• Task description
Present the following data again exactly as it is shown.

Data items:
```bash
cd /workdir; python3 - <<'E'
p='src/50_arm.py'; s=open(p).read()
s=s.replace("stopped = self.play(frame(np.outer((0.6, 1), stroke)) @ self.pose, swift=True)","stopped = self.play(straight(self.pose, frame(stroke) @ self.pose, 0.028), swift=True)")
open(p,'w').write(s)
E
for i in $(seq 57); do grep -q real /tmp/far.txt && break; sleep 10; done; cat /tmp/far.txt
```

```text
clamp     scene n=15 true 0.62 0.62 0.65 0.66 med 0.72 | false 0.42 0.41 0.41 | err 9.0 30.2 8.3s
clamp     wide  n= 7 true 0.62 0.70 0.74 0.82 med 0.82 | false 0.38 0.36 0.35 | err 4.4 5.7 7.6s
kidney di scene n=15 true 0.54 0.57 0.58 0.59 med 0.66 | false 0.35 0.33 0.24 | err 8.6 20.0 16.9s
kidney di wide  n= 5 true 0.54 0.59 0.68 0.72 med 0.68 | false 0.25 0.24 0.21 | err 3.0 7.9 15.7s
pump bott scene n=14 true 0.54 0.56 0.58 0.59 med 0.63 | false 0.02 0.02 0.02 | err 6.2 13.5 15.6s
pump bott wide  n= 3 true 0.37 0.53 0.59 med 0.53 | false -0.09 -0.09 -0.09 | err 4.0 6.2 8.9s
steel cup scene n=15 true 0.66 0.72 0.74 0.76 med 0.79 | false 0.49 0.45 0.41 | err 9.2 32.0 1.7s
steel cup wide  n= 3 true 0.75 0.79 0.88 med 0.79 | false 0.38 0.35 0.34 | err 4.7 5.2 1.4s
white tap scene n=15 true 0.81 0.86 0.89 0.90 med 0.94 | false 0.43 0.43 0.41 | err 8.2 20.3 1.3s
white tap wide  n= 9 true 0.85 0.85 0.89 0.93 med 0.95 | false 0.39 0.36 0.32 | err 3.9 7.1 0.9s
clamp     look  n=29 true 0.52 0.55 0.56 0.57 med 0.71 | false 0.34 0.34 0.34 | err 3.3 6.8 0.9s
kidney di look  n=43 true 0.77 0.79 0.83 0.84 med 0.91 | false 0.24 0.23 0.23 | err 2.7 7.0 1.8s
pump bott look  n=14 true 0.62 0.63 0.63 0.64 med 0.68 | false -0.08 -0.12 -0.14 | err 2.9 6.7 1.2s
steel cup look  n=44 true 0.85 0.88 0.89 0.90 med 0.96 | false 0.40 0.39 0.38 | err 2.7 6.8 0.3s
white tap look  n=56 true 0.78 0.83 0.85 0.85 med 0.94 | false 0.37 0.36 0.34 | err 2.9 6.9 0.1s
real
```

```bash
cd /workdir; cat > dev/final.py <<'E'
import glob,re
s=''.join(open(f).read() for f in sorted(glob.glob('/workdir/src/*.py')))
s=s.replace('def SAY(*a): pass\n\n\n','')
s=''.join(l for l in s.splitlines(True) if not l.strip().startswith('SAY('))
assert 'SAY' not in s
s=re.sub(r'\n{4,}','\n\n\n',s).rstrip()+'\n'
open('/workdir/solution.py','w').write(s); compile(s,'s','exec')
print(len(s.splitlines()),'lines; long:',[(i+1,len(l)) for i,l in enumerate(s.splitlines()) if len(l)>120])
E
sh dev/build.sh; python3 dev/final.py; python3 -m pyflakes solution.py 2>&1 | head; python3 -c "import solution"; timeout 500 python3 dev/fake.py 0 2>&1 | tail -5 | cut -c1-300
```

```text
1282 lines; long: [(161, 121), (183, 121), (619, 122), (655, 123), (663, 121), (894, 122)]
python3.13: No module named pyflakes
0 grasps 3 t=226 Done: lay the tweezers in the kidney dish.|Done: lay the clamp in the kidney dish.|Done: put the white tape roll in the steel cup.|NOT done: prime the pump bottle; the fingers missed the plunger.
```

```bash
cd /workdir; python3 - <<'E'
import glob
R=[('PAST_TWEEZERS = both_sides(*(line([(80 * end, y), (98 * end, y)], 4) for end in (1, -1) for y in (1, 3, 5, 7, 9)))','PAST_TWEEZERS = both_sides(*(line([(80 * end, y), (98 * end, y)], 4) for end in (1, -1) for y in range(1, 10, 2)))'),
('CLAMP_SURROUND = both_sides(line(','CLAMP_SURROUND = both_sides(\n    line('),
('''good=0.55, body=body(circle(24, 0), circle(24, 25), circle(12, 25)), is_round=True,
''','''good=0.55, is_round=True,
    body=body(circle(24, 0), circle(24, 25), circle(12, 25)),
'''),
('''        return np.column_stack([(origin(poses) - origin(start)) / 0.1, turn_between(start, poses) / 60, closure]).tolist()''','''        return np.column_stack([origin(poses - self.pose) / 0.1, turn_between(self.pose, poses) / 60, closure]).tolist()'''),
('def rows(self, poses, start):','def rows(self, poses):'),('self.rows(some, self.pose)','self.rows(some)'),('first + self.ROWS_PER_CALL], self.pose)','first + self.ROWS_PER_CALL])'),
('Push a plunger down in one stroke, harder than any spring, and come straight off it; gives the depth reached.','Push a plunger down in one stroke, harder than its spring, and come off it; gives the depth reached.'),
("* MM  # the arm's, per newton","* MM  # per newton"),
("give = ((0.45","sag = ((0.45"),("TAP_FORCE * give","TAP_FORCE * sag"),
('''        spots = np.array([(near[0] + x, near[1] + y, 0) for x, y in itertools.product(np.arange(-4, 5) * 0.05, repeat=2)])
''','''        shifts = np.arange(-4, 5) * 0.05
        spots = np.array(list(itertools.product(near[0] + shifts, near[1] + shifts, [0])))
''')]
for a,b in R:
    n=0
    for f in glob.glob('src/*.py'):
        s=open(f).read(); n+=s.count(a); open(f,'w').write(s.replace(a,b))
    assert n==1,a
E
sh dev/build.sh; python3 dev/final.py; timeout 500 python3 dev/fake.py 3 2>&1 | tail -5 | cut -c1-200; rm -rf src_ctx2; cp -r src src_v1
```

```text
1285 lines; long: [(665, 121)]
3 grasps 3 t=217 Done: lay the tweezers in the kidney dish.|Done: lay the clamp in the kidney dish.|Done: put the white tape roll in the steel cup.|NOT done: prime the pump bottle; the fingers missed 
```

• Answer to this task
```bash
cd /workdir; python3 - <<'E'
p='src/50_arm.py'; s=open(p).read()
s=s.replace("stopped = self.play(frame(np.outer((0.6, 1), stroke)) @ self.pose, swift=True)","stopped = self.play(straight(self.pose, frame(stroke) @ self.pose, 0.028), swift=True)")
open(p,'w').write(s)
E
for i in $(seq 57); do grep -q real /tmp/far.txt && break; sleep 10; done; cat /tmp/far.txt
```

```text
clamp     scene n=15 true 0.62 0.62 0.65 0.66 med 0.72 | false 0.42 0.41 0.41 | err 9.0 30.2 8.3s
clamp     wide  n= 7 true 0.62 0.70 0.74 0.82 med 0.82 | false 0.38 0.36 0.35 | err 4.4 5.7 7.6s
kidney di scene n=15 true 0.54 0.57 0.58 0.59 med 0.66 | false 0.35 0.33 0.24 | err 8.6 20.0 16.9s
kidney di wide  n= 5 true 0.54 0.59 0.68 0.72 med 0.68 | false 0.25 0.24 0.21 | err 3.0 7.9 15.7s
pump bott scene n=14 true 0.54 0.56 0.58 0.59 med 0.63 | false 0.02 0.02 0.02 | err 6.2 13.5 15.6s
pump bott wide  n= 3 true 0.37 0.53 0.59 med 0.53 | false -0.09 -0.09 -0.09 | err 4.0 6.2 8.9s
steel cup scene n=15 true 0.66 0.72 0.74 0.76 med 0.79 | false 0.49 0.45 0.41 | err 9.2 32.0 1.7s
steel cup wide  n= 3 true 0.75 0.79 0.88 med 0.79 | false 0.38 0.35 0.34 | err 4.7 5.2 1.4s
white tap scene n=15 true 0.81 0.86 0.89 0.90 med 0.94 | false 0.43 0.43 0.41 | err 8.2 20.3 1.3s
white tap wide  n= 9 true 0.85 0.85 0.89 0.93 med 0.95 | false 0.39 0.36 0.32 | err 3.9 7.1 0.9s
clamp     look  n=29 true 0.52 0.55 0.56 0.57 med 0.71 | false 0.34 0.34 0.34 | err 3.3 6.8 0.9s
kidney di look  n=43 true 0.77 0.79 0.83 0.84 med 0.91 | false 0.24 0.23 0.23 | err 2.7 7.0 1.8s
pump bott look  n=14 true 0.62 0.63 0.63 0.64 med 0.68 | false -0.08 -0.12 -0.14 | err 2.9 6.7 1.2s
steel cup look  n=44 true 0.85 0.88 0.89 0.90 med 0.96 | false 0.40 0.39 0.38 | err 2.7 6.8 0.3s
white tap look  n=56 true 0.78 0.83 0.85 0.85 med 0.94 | false 0.37 0.36 0.34 | err 2.9 6.9 0.1s
real
```

```bash
cd /workdir; cat > dev/final.py <<'E'
import glob,re
s=''.join(open(f).read() for f in sorted(glob.glob('/workdir/src/*.py')))
s=s.replace('def SAY(*a): pass\n\n\n','')
s=''.join(l for l in s.splitlines(True) if not l.strip().startswith('SAY('))
assert 'SAY' not in s
s=re.sub(r'\n{4,}','\n\n\n',s).rstrip()+'\n'
open('/workdir/solution.py','w').write(s); compile(s,'s','exec')
print(len(s.splitlines()),'lines; long:',[(i+1,len(l)) for i,l in enumerate(s.splitlines()) if len(l)>120])
E
sh dev/build.sh; python3 dev/final.py; python3 -m pyflakes solution.py 2>&1 | head; python3 -c "import solution"; timeout 500 python3 dev/fake.py 0 2>&1 | tail -5 | cut -c1-300
```

```text
1282 lines; long: [(161, 121), (183, 121), (619, 122), (655, 123), (663, 121), (894, 122)]
python3.13: No module named pyflakes
0 grasps 3 t=226 Done: lay the tweezers in the kidney dish.|Done: lay the clamp in the kidney dish.|Done: put the white tape roll in the steel cup.|NOT done: prime the pump bottle; the fingers missed the plunger.
```

```bash
cd /workdir; python3 - <<'E'
import glob
R=[('PAST_TWEEZERS = both_sides(*(line([(80 * end, y), (98 * end, y)], 4) for end in (1, -1) for y in (1, 3, 5, 7, 9)))','PAST_TWEEZERS = both_sides(*(line([(80 * end, y), (98 * end, y)], 4) for end in (1, -1) for y in range(1, 10, 2)))'),
('CLAMP_SURROUND = both_sides(line(','CLAMP_SURROUND = both_sides(\n    line('),
('''good=0.55, body=body(circle(24, 0), circle(24, 25), circle(12, 25)), is_round=True,
''','''good=0.55, is_round=True,
    body=body(circle(24, 0), circle(24, 25), circle(12, 25)),
'''),
('''        return np.column_stack([(origin(poses) - origin(start)) / 0.1, turn_between(start, poses) / 60, closure]).tolist()''','''        return np.column_stack([origin(poses - self.pose) / 0.1, turn_between(self.pose, poses) / 60, closure]).tolist()'''),
('def rows(self, poses, start):','def rows(self, poses):'),('self.rows(some, self.pose)','self.rows(some)'),('first + self.ROWS_PER_CALL], self.pose)','first + self.ROWS_PER_CALL])'),
('Push a plunger down in one stroke, harder than any spring, and come straight off it; gives the depth reached.','Push a plunger down in one stroke, harder than its spring, and come off it; gives the depth reached.'),
("* MM  # the arm's, per newton","* MM  # per newton"),
("give = ((0.45","sag = ((0.45"),("TAP_FORCE * give","TAP_FORCE * sag"),
('''        spots = np.array([(near[0] + x, near[1] + y, 0) for x, y in itertools.product(np.arange(-4, 5) * 0.05, repeat=2)])
''','''        shifts = np.arange(-4, 5) * 0.05
        spots = np.array(list(itertools.product(near[0] + shifts, near[1] + shifts, [0])))
''')]
for a,b in R:
    n=0
    for f in glob.glob('src/*.py'):
        s=open(f).read(); n+=s.count(a); open(f,'w').write(s.replace(a,b))
    assert n==1,a
E
sh dev/build.sh; python3 dev/final.py; timeout 500 python3 dev/fake.py 3 2>&1 | tail -5 | cut -c1-200; rm -rf src_ctx2; cp -r src src_v1
```

```text
1285 lines; long: [(665, 121)]
3 grasps 3 t=217 Done: lay the tweezers in the kidney dish.|Done: lay the clamp in the kidney dish.|Done: put the white tape roll in the steel cup.|NOT done: prime the pump bottle; the fingers missed 
```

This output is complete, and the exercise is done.